La testimonianza di un Cliente felice!
“Riflettendo un po’ sul “miracolo” che le consulenti di JoiHR hanno generato nella nostra azienda, e giocando un po’ con accostamenti tra fisica e natura umana, mi sono posto tre domande, alle quali proviamo a dare risposta.
Prima domanda: possiamo pensare ad una azienda come ad una entità sottoposta (un po’ in senso lato) alle leggi dell’ elettromagnetismo?
Seconda domanda: possiamo accostare attributi elettromagnetici a comportamento umano?
Terza domanda: possiamo far inorridire sia esperti di fisica delle particelle che di psicologia del comportamento coi nostri ragionamenti?
Risposta immediata alla terza domanda: certamente! I Fisici troveranno immediatamente da ridire con ferree argomentazioni sulla totale ingenuità con cui esporremo piccoli concetti. Gli Psicologi trasecoleranno vedendo che chiameremo in modo improprio e prenderemo in prestito idee dalla famosa quanto evanescente Legge di Attrazione!
Bene, forti di questa certezza, andiamo a divertirci!
Se abbiamo una azienda apparentemente “felice”, dove tutto sembra funzionare al meglio, conviene comunque dare un’occhiata e, paragonandola all ‘Elettromagnetismo, capire se questa azienda è di carica “neutra” , “positiva “ o “negativa”.
Una azienda Neutra consente di vedere che in ogni reparto (commerciale, tecnico, amministrativo ecc.) una sufficiente produttività per permettere al proprio reparto di avere degli standard sufficienti per far andare bene l’ azienda stessa. Va tutto bene quindi? La direzione punta ovviamente ad un consolidamento ed un successivo aumento del fatturato e chiede ad ogni reparto di impegnarsi e trovare risorse mentali per migliorare la produttività totale.

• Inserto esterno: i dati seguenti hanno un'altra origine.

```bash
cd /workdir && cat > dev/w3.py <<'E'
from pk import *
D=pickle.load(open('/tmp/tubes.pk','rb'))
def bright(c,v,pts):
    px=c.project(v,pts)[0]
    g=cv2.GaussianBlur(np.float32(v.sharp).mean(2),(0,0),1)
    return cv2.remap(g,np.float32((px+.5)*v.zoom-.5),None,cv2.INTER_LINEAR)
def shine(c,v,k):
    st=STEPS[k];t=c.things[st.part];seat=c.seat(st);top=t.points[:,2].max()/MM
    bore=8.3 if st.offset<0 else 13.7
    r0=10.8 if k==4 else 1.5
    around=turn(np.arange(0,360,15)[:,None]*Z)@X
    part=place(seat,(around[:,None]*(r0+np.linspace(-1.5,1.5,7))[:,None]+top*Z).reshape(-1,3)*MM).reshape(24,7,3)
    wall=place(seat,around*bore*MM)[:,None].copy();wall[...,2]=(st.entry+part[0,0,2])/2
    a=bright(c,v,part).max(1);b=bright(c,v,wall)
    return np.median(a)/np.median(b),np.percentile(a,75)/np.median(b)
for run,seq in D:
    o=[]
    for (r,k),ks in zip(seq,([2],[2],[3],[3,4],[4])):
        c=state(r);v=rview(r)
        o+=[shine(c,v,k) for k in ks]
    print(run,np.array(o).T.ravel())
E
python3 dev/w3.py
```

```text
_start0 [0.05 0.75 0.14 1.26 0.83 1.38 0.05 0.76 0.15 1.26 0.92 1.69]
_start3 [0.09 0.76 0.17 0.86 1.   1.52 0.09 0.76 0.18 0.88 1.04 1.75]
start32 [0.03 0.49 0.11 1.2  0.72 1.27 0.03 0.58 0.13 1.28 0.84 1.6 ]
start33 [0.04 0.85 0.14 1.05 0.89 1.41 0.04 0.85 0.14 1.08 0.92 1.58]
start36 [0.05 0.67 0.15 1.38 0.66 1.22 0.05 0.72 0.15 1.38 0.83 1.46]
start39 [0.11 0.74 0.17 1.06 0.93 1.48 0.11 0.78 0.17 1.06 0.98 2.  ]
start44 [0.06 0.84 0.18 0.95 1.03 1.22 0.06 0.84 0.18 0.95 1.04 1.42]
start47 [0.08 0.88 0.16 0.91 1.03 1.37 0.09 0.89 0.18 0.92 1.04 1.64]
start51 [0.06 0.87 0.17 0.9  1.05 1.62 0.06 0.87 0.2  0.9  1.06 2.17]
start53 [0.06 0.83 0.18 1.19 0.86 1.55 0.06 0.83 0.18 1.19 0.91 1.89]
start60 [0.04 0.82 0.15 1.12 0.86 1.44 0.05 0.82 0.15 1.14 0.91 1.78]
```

In una situazione simile, di fronte a progressi minimi, è molto probabile che una analisi sui motivi riveli una situazione eletromagneticamente “negativa”. Ogni reparto può funzionare, secondo il proprio punto di vista, in modo egregio, ma, da fuori, è probabile che si scopra che esiste una certa diffidenza, una “idiosincrasia epistemiologica”, cioè in parole povere una critica sul modo ed i metodi di lavoro degli altri reparti che frenano il proprio progredire.
Questa situazione la si è vista in molte aziende. Per non parlare delle imprese Negative, dove tutto è criticabile e criticato, la direzione si scontra con continue lamentele tra i reparti e tra i componenti di ogni reparto.
Ora, in una visione “elettromagnetica” possiamo capire che:
Un reparto Negativo, respingerà un altro reparto Negativo, esattamente come due poli di un sistema magnetico. Non ci sarà possibilità di stare “legati” elettromagneticamente.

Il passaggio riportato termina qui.